Chère Jacqueline, voici que relisant
ces quelques lignes envoyées par ta famille, je me sens mystérieusement
toute remplie de ta présence. Dès le mois d'août
2001, tu te savais gravement atteinte. Mais l'espérance remplissait
ton cœur et le souci des autres animait tes journées. Chez
toi d'abord où tu t'ingéniais à faire plaisir
même quand tes pauvres mains n'obéissaient plus fidèlement
à tes ordres. Dans les allées et venues à l'hôpital
où tu multipliais les paroles d'espérance, les sourires
et les gestes affectueux aux malades que tu rencontrais. A la paroisse
où tu traînais ton corps épuisé à
la messe dominicale jusqu'au jour où cela est devenu complètement
Impossible.
Lucide, tu suivais les progrès
de ton mal, mais tu ne te plaignais jamais. Tu réconfortais,
tu rayonnais la confiance. Le jour de Pâques, alors que tu savais
tes jours comptés et l'échéance finale toute
proche, alors que tu ne pouvais presque plus te servir de tes mains,
tu as trouvé l'énergie de m'écrire l'un de tes
derniers messages. Je le garde précieusement. C'était
un message de joie et de confiance "Que la joie de Pâques
nous remplisse tous de joie et d'espérance, que ce soit pour
nous tous une occasion de louer le Seigneur et de compter sur lui."

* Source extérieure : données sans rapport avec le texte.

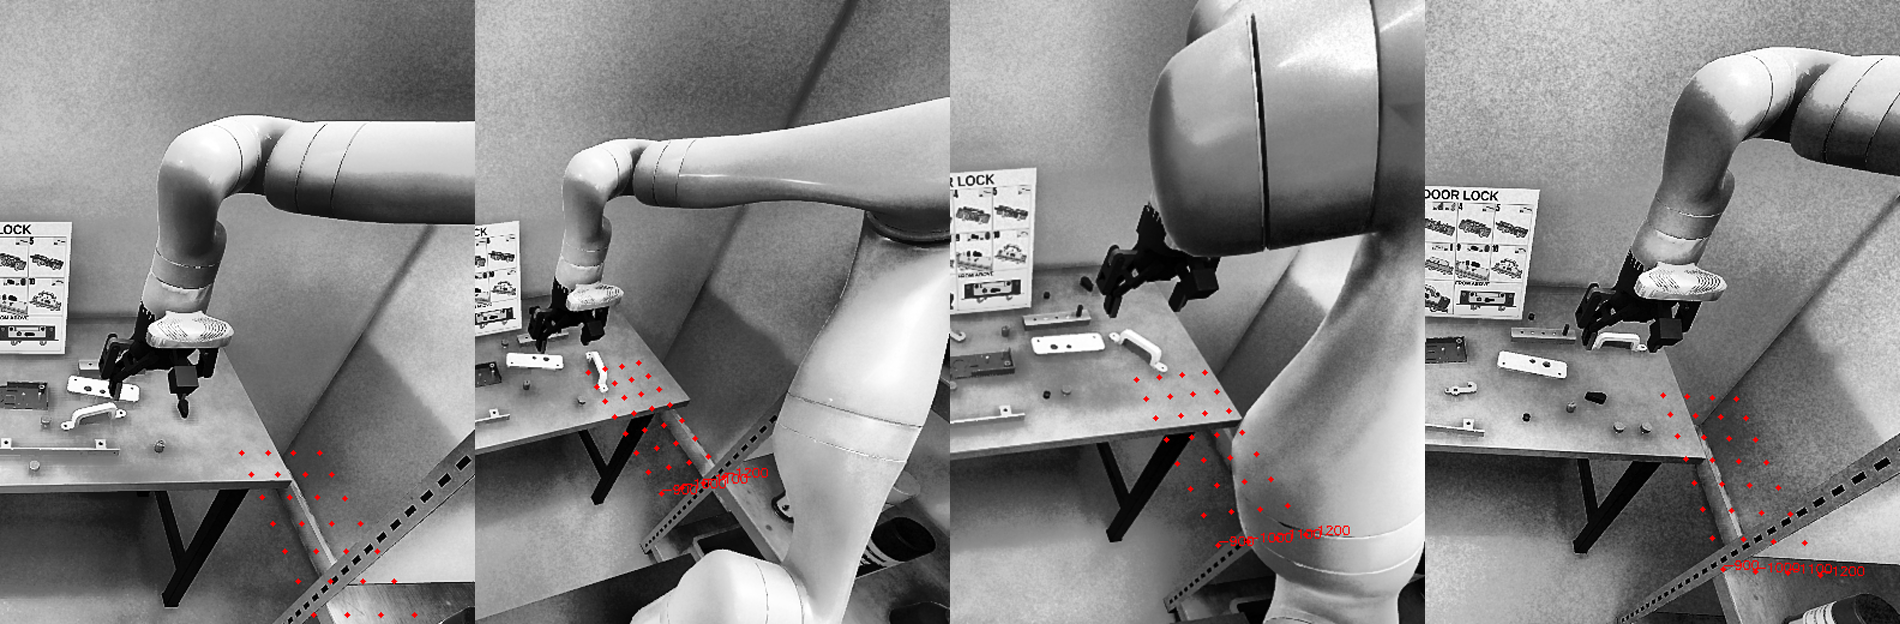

Il fallait que tu vives depuis longtemps dans l'intimité de
Dieu pour écrire ainsi à ce moment-là.
Grâce à des amis de la
paroisse, j'étais présente dans la petite chapelle de
J.Garnier à l'Eucharistie au cours de laquelle tu as reçu
le sacrement des malades. Confiance, sérénité,
joie se lisaient sur ton visage. J'ai pu t'embrasser et dans un souffle,
tu m'as murmuré quelques mots
"Merci, ma Sœur,
je suis heureuse :
Dieu est bon, tellement bon !"
Quelques semaines plus tard, tu t'envolais
vers ta demeure éternelle !
Les voilà donc, tous les saints
que j'admire et en compagnie desquels je vis ! Ils n'ont rien fait
d'extraordinaire. Ils n'ont eu ni visions, ni stigmates. Ils sont
simplement passés dans leur cité, dans leur quartier,
en semant l'amour autour d'eux. C'est cela que nous allons célébrer
vendredi, cette sainteté quotidienne qui est l'œuvre de Dieu
et qui le révèle mieux que n'importe quel discours.